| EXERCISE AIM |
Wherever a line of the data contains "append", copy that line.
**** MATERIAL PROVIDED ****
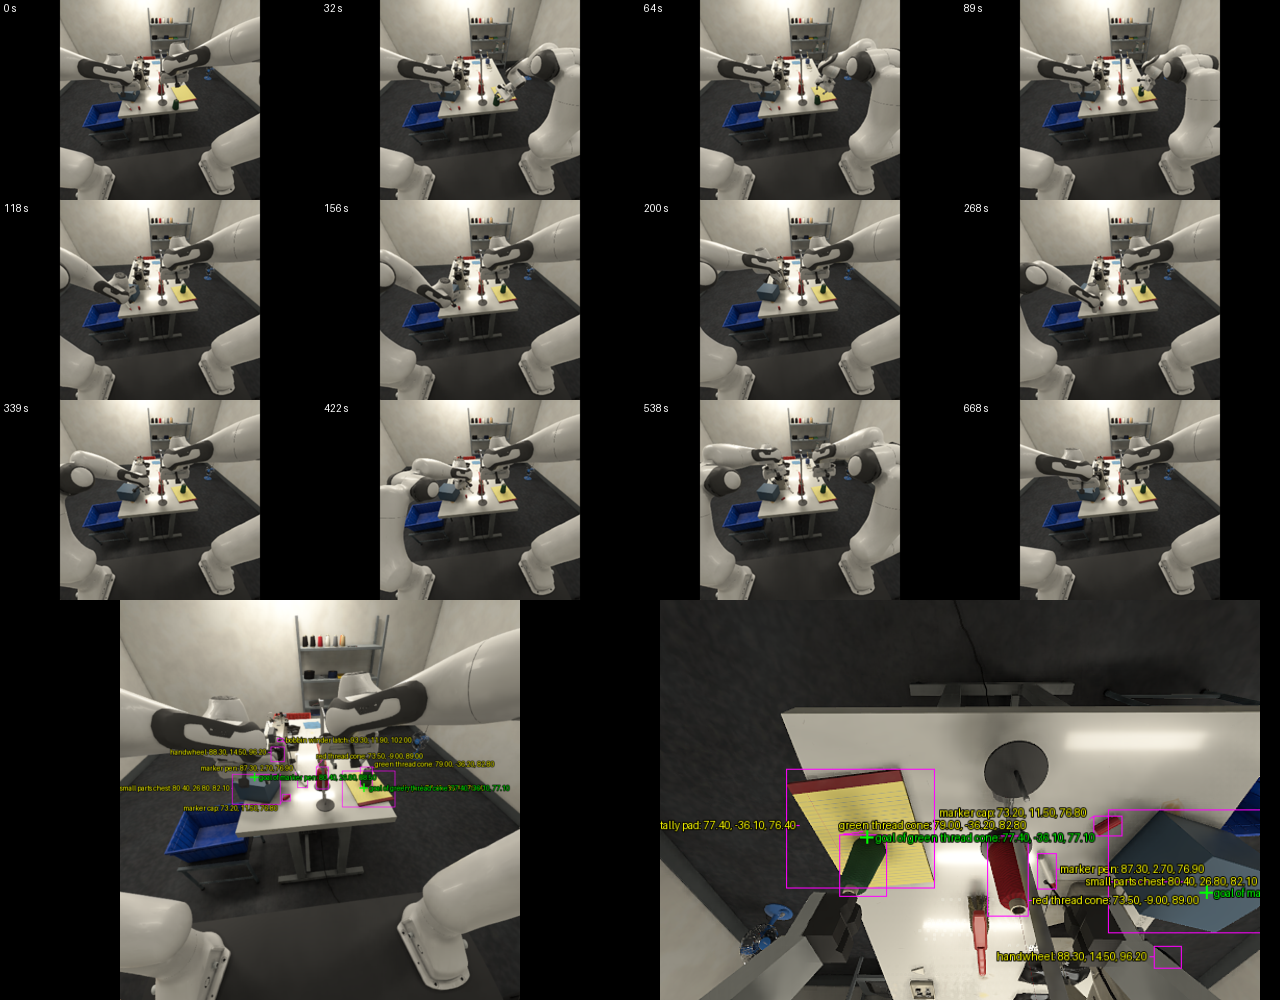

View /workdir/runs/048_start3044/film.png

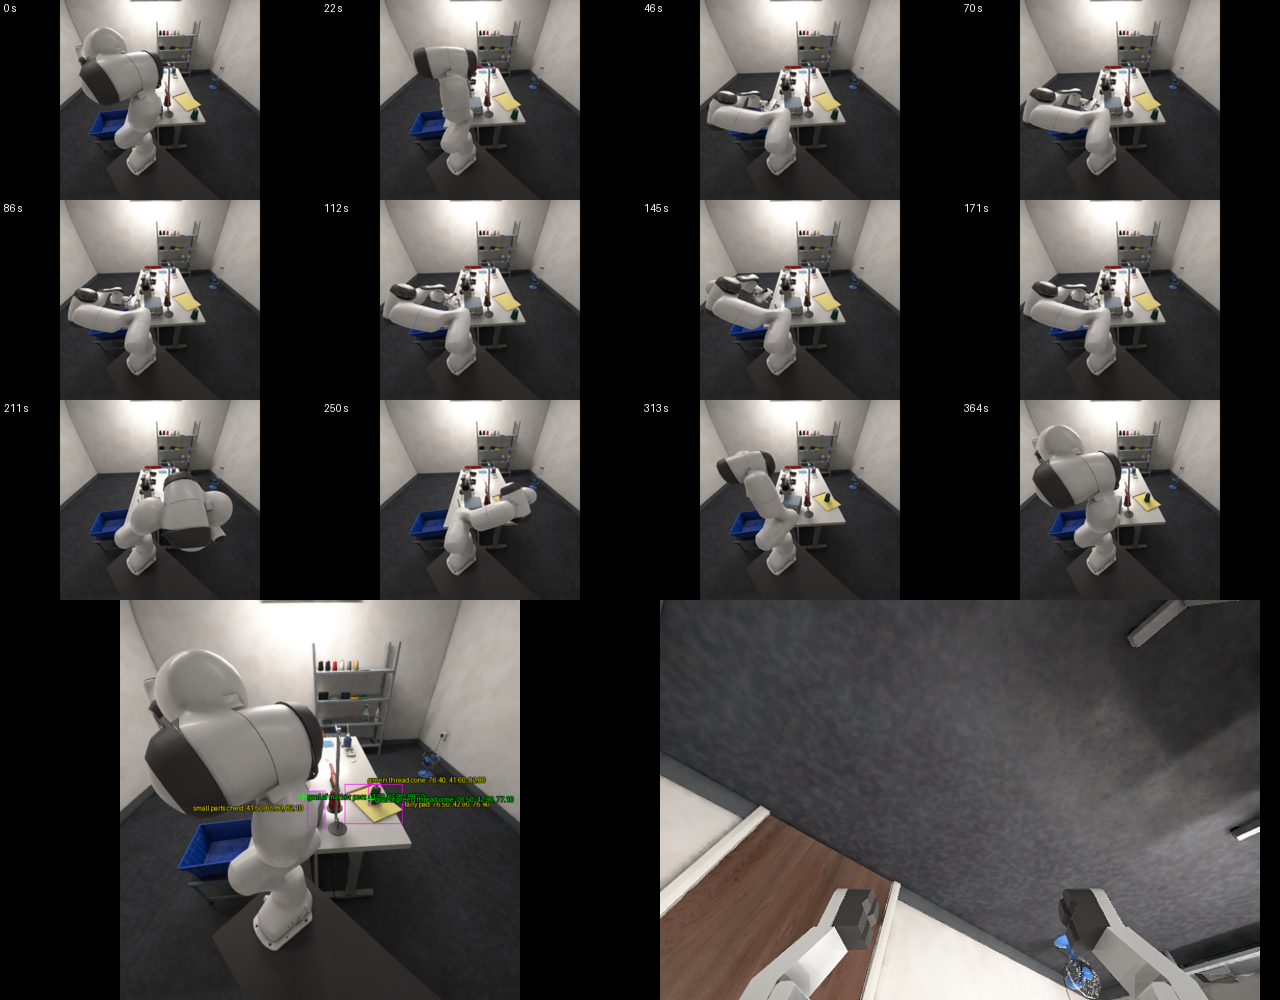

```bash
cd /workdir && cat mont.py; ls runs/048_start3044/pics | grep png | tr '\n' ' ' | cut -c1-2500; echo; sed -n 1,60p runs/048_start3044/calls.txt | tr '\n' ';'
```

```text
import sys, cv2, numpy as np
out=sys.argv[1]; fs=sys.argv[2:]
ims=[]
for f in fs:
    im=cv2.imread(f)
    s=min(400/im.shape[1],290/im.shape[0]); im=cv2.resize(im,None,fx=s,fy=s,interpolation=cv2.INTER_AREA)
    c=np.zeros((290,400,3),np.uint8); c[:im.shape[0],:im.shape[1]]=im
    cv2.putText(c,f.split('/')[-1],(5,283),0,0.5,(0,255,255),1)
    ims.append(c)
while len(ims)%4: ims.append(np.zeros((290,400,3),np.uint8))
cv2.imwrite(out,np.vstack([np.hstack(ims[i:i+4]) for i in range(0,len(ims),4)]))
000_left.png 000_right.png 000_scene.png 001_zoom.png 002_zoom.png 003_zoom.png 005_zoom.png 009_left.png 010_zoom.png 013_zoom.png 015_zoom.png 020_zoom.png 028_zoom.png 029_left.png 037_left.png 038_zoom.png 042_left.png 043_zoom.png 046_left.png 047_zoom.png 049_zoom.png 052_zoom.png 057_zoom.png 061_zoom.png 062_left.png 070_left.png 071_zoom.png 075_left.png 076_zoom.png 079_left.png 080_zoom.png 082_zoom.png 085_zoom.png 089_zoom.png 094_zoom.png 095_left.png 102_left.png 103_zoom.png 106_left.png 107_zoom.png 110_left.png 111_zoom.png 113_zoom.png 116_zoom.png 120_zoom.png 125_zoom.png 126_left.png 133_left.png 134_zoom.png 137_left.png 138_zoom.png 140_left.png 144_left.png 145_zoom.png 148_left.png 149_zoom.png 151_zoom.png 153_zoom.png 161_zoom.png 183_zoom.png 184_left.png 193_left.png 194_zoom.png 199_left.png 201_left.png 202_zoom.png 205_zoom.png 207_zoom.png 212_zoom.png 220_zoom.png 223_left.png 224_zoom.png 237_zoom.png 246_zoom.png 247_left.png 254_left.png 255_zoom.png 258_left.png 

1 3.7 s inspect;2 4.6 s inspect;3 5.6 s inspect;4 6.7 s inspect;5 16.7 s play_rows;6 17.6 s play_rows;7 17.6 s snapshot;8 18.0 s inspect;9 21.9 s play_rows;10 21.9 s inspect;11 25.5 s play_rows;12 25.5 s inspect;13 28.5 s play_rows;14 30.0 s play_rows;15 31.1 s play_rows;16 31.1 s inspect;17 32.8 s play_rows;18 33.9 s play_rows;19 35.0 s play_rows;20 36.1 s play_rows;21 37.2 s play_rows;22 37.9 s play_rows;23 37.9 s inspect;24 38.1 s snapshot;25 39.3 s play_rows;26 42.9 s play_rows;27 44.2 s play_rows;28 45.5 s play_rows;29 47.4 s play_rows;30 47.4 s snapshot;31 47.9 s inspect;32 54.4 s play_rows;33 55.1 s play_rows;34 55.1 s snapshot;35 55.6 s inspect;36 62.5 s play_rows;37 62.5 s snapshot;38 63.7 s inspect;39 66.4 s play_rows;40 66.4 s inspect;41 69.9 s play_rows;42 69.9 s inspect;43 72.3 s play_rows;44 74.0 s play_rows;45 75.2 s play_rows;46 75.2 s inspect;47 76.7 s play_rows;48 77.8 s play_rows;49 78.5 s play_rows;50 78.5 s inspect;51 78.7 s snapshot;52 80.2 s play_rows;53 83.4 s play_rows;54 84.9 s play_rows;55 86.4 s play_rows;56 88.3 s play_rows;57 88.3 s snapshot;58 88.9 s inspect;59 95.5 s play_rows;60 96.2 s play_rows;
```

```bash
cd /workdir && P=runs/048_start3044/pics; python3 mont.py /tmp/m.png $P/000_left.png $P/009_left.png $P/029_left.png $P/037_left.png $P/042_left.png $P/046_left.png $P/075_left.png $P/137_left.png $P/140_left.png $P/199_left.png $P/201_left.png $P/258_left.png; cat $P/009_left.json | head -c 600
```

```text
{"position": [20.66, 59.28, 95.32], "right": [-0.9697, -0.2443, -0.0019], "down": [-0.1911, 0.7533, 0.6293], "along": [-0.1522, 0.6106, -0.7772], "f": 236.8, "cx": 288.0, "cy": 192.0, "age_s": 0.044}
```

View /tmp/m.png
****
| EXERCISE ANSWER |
    ims.append(c)
while len(ims)%4: ims.append(np.zeros((290,400,3),np.uint8))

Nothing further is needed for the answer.